SPEAKER_00Yeah, I love telling people, you know, you've got these skills that you've learned about discovery. They don't just work on customers. You can use them internally on your stakeholders and your partners as well.
SPEAKER_02That's such a great metaphor. Yeah, yeah.
SPEAKER_00So that's what uh a little bit of what people can do on an individual level. But you're in a leadership role. What is the responsibility or what can you do in a leadership role to help create an environment where the people have a better chance of succeeding and a better chance of, you know, you're easing the way of engagement for everybody else?
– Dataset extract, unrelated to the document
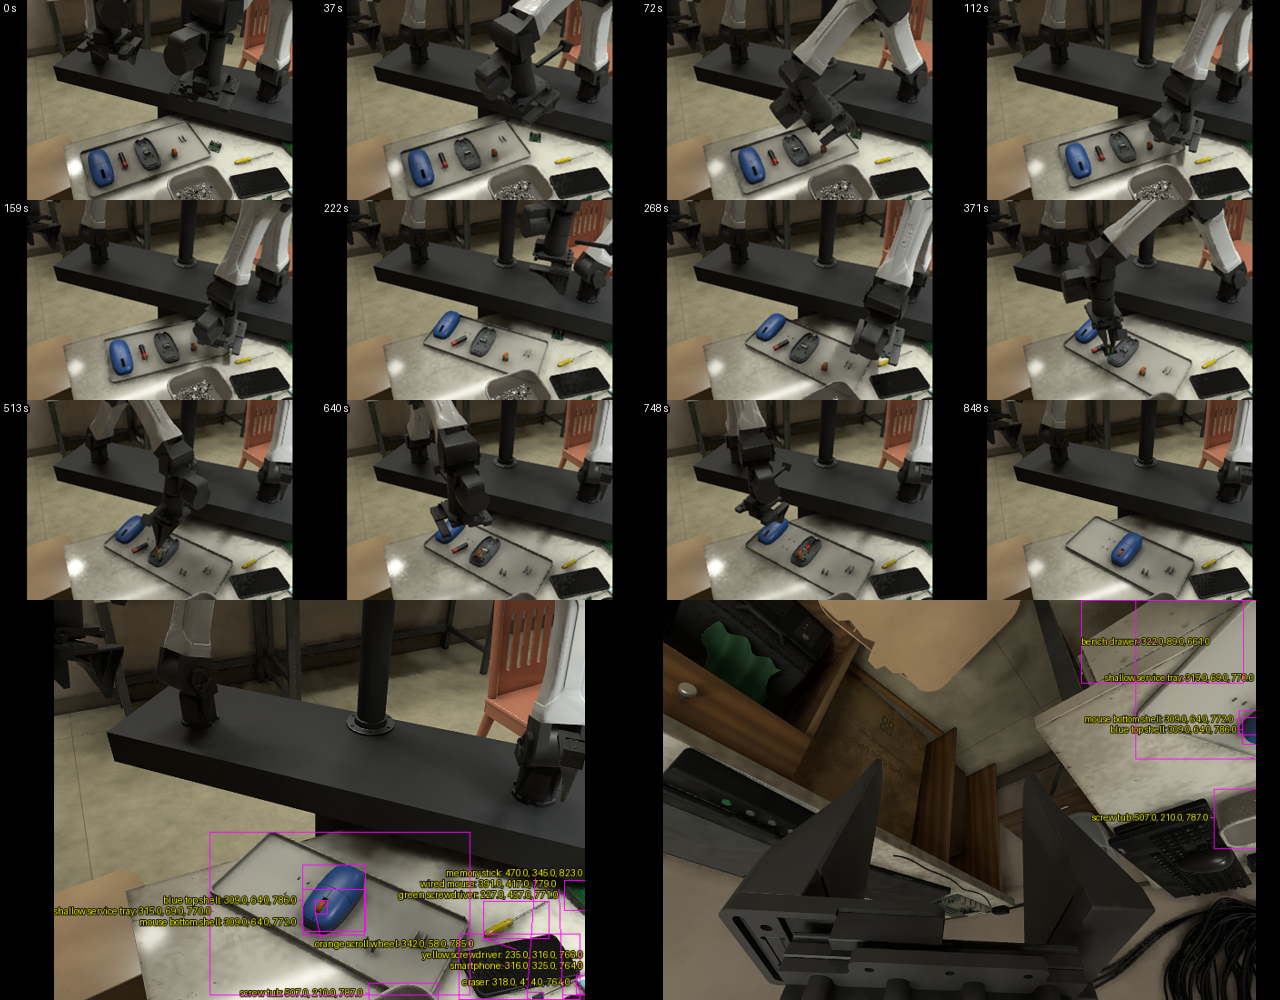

SPEAKER_02Yeah, I I think that there's a lot of things that you could and should do to clear the way. The first thing you need to do is make sure if you're looking up and out at your own peers and at the the if there's leadership above you in the organization, that they understand the value of what you're doing. You've communicated it in plain language, you're not the weird tech people in the corner who speak a different language, and that you have consistently demonstrated results. I said we will, we have done this. I said we will, we have done this until you get bored of it. When I first joined the Financial Times product never went and updated the board. And I was like, okay, ask number one. I want to go in there at least every six months and say, this is what we said we would do, this is what we did. What do you need? And then I think it's it's also just I find stakeholder maps a really useful thing for teams who are trying to figure out how to update people, what they're doing. And yeah, just helping teams navigate what the incentives might be and who they should talk to. But I think you've got to have those relationships right at your level as well, so that they can work uh to the whole team.
SPEAKER_00I've seen different versions of stakeholder maps. What does a good one look like for you?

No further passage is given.